2. meet up with mr glen *woots!!~
3. trng in trng room.

mr steve still hasnt returned me my "the marketer". bleh O.o

IM TIRED!!


life sucks being the SME..
cant you all shut up about it..

i told of my glory at 10:44 pm

chapter 117:

it's the love baby :DD
6 more days~

,,,,,,,,,,,,,,,,,,,,,,,,,,,,,,,,,,

today!! calling calling bleh. HAHA. in the evening mr S went around borrowing "The Marketer" magazine. and he asked from cubicle to cubicle, BUT DIDNT ASK FALCON. nabi. in the end i was muttering to mr mengwee that "stupid leh he dno how ask me ah. i have he dont ask me, he ask all that dont have..." AND MY LOVELY CAR ACHIEVER MR MENGWEE SAID "EH STEVE! SHE SAY SHE HAVE LEH WHY NEVER BORROW FROM HER!!" he came over and "SOLID!!" *handshake. WHOA WHOA.. the rest... dont have to blog about it lol.

then went to orchard with meng and miss lois after that. meng wanted to buy shoesss. haha. took cab somemore. then had dinner at BBQ CHICKEN. omg the chicken DAMN NICE!! :DD so yes, 2 meals of chicken today cos for early lunch i went to eat fried rice with chicken with derrick. LOL.

more and more agents getting negative about upline? ARGH. and im busy repeating the same things over and over again.. O.o when a downline gets negative, it's a bad thing. and i realised their situation is much worse than mine..

i miss upline eh... :(

yes it's 1.20am. i took one hour to type this post cos im chatting with darren and ester at the same time. shall go sleep now cos darren is nagging. HAHA. tmr morning go spam call already :DD with darren and i think myron and others. HAHA. ZZZ~

i told of my glory at 12:02 am
Wednesday, 11 June 2008

chapter 116:

squint and look, focus and grin.

you stupid annoying shit :DD

,,,,,,,,,,,,,,,,,,,,,,,,,,,,,,,,,,

im the boss yea :D
did a biz plan. no BM was available to help us. HAHA. so i took things into my own SME hands :DD LOL. then miss lois taught zura and li fung pp and that was all to today. BORING DAY :(


today your squint, focus, gaze, and smile..

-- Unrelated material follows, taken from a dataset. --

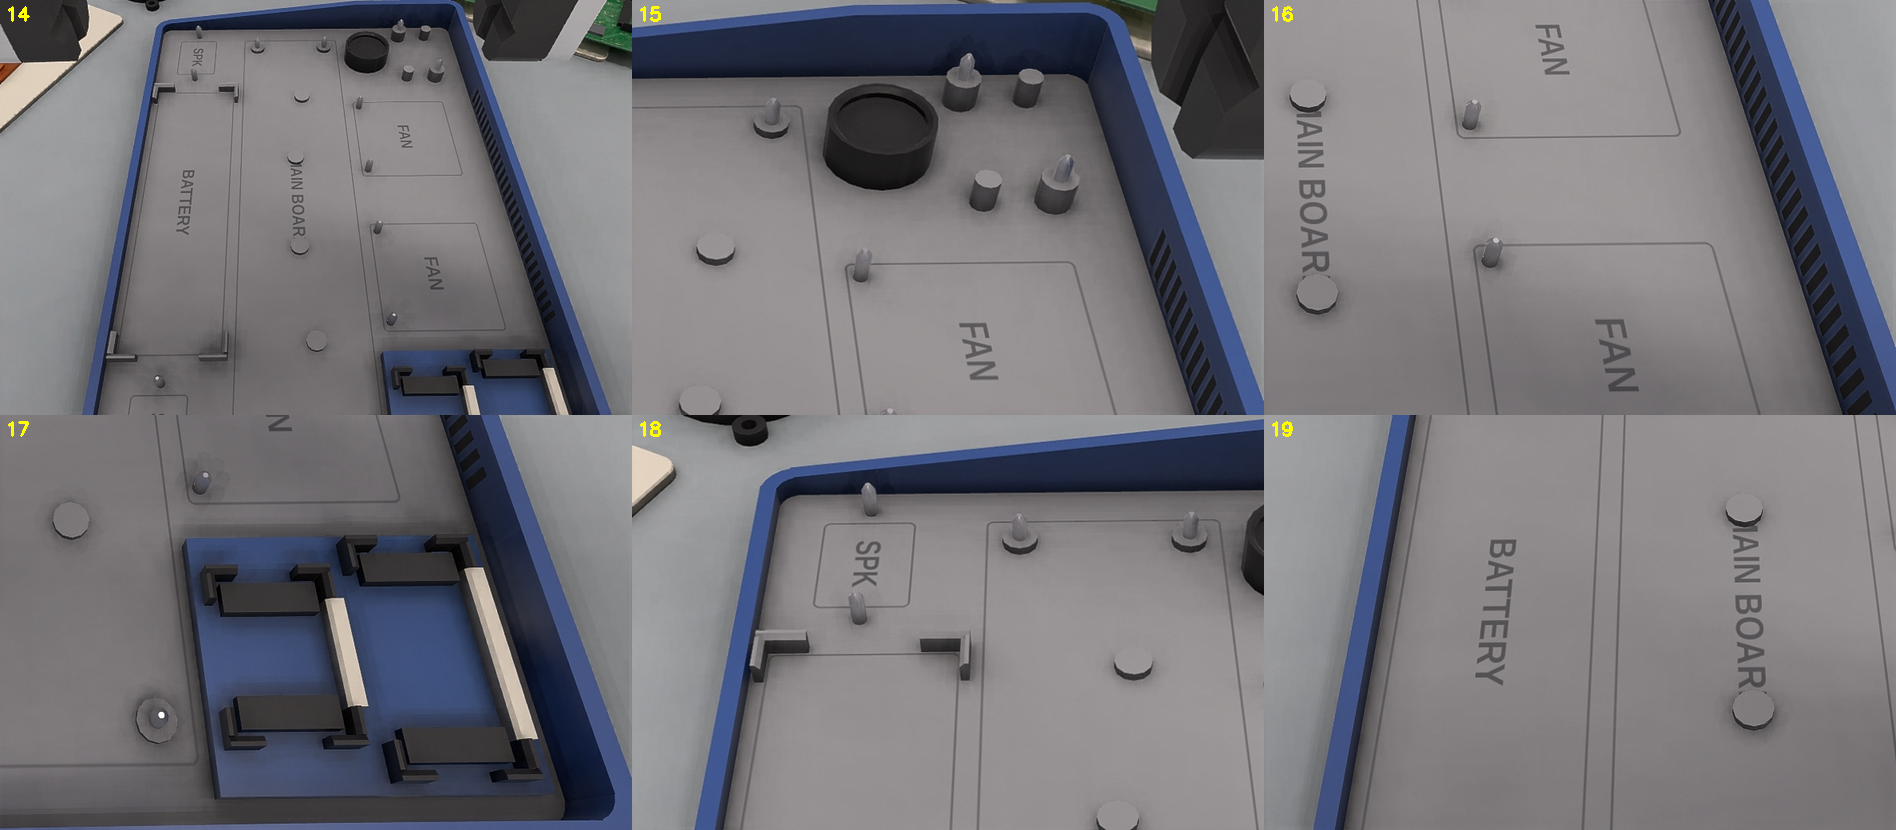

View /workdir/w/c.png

i miss nic.. nothing i can do to help him.. im so sorry.. it's all that car achiever's fault that all these happened..... hais. =x

i told of my glory at 2:07 am
Tuesday, 10 June 2008

chapter 115:

it's that charm,

stop banging into me lah!
*annoying shit.. :D

,,,,,,,,,,,,,,,,,,,,,,,,,,,,,,,,,,

chatting with darren is fun :DD
he's inspired by mr shunjie to sniff cal ion plus. dumb sh*t. haha.
and smelly still never bathe. still tribal war. NEH. lol.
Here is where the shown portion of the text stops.